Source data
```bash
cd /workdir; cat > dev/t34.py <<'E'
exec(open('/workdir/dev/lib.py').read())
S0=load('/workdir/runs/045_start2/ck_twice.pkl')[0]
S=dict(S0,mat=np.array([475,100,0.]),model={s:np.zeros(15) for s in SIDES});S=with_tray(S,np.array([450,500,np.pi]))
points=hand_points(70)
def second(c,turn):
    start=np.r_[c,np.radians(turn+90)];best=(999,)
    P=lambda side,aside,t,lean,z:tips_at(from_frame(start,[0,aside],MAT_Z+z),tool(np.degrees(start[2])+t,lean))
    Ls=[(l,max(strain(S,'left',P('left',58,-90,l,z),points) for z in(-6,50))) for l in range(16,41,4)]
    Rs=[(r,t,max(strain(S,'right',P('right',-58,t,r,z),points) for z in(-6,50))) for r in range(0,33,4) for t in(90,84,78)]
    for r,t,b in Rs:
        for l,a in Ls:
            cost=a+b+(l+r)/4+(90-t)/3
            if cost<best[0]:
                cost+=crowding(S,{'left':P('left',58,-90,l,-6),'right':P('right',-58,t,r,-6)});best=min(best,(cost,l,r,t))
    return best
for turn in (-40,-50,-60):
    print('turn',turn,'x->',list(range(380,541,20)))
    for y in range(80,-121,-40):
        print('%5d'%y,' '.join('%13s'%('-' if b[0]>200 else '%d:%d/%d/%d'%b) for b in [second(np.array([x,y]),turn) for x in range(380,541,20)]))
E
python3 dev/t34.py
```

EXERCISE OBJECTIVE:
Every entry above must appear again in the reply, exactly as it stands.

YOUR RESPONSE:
```bash
cd /workdir; cat > dev/t34.py <<'E'
exec(open('/workdir/dev/lib.py').read())
S0=load('/workdir/runs/045_start2/ck_twice.pkl')[0]
S=dict(S0,mat=np.array([475,100,0.]),model={s:np.zeros(15) for s in SIDES});S=with_tray(S,np.array([450,500,np.pi]))
points=hand_points(70)
def second(c,turn):
    start=np.r_[c,np.radians(turn+90)];best=(999,)
    P=lambda side,aside,t,lean,z:tips_at(from_frame(start,[0,aside],MAT_Z+z),tool(np.degrees(start[2])+t,lean))
    Ls=[(l,max(strain(S,'left',P('left',58,-90,l,z),points) for z in(-6,50))) for l in range(16,41,4)]
    Rs=[(r,t,max(strain(S,'right',P('right',-58,t,r,z),points) for z in(-6,50))) for r in range(0,33,4) for t in(90,84,78)]
    for r,t,b in Rs:
        for l,a in Ls:
            cost=a+b+(l+r)/4+(90-t)/3
            if cost<best[0]:
                cost+=crowding(S,{'left':P('left',58,-90,l,-6),'right':P('right',-58,t,r,-6)});best=min(best,(cost,l,r,t))
    return best
for turn in (-40,-50,-60):
    print('turn',turn,'x->',list(range(380,541,20)))
    for y in range(80,-121,-40):
        print('%5d'%y,' '.join('%13s'%('-' if b[0]>200 else '%d:%d/%d/%d'%b) for b in [second(np.array([x,y]),turn) for x in range(380,541,20)]))
E
python3 dev/t34.py
```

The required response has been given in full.